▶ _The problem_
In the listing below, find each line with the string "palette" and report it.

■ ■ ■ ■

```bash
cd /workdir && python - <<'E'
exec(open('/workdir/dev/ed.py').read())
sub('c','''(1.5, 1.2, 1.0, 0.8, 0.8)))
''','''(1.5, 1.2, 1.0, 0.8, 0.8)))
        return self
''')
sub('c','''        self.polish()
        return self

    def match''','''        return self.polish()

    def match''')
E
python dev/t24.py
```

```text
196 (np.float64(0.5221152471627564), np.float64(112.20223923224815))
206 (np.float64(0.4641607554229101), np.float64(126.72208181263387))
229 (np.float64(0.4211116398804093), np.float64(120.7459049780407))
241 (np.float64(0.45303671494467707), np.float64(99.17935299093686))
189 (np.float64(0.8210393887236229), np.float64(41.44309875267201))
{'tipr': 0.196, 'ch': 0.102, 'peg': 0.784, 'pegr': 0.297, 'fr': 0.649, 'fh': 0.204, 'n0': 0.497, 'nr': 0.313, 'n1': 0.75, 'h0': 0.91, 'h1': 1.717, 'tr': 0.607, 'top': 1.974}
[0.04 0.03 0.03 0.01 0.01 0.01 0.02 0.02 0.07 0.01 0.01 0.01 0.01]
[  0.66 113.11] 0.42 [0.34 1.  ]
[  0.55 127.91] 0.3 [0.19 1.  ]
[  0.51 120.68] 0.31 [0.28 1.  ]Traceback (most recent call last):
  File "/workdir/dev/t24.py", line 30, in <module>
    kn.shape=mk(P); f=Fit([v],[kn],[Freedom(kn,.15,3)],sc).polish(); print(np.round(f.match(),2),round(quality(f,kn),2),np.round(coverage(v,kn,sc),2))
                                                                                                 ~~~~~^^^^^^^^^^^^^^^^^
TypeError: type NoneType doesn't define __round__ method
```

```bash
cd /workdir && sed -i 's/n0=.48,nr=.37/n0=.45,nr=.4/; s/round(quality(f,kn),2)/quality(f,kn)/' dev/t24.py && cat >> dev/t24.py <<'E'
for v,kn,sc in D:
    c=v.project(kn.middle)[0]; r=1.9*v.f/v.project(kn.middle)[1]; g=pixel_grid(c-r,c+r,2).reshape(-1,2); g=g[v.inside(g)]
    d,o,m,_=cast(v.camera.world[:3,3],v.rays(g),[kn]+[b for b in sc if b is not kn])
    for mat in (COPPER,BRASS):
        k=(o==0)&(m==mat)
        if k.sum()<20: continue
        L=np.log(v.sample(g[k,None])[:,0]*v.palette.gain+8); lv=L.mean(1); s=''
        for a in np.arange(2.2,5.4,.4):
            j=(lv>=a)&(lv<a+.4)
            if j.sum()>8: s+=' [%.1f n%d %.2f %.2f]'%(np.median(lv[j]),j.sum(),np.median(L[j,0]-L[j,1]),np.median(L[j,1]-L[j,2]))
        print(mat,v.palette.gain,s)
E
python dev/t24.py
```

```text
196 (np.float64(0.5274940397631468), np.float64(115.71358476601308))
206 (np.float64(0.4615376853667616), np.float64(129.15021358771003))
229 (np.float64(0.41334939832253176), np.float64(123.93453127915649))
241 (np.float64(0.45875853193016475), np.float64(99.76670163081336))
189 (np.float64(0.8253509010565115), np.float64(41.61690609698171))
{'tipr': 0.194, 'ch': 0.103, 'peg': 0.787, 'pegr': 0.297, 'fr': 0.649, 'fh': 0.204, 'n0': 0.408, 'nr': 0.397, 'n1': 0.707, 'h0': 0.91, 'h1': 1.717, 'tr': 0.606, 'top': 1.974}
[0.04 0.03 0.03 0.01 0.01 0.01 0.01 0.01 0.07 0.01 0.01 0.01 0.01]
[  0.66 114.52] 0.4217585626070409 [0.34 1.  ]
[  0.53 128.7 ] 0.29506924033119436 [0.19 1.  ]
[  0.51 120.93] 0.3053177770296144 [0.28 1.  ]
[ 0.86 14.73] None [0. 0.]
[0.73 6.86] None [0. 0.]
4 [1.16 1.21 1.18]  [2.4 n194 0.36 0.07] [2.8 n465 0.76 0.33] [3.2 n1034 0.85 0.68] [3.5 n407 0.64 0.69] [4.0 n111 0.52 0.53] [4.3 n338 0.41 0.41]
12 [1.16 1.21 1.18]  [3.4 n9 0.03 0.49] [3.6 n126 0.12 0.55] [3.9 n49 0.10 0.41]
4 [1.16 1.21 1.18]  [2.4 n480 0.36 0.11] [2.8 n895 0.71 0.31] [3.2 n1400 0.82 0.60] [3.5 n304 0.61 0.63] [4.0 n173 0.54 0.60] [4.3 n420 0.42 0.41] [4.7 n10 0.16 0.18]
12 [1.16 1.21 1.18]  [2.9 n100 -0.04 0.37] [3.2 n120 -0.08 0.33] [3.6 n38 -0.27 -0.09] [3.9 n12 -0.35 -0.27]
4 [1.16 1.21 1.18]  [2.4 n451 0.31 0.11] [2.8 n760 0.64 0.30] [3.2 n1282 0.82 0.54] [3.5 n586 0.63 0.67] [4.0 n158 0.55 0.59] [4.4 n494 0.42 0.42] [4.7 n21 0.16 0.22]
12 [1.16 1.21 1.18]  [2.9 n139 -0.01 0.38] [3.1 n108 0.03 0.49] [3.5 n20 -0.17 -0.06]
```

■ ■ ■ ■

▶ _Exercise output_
        L=np.log(v.sample(g[k,None])[:,0]*v.palette.gain+8); lv=L.mean(1); s=''
        print(mat,v.palette.gain,s)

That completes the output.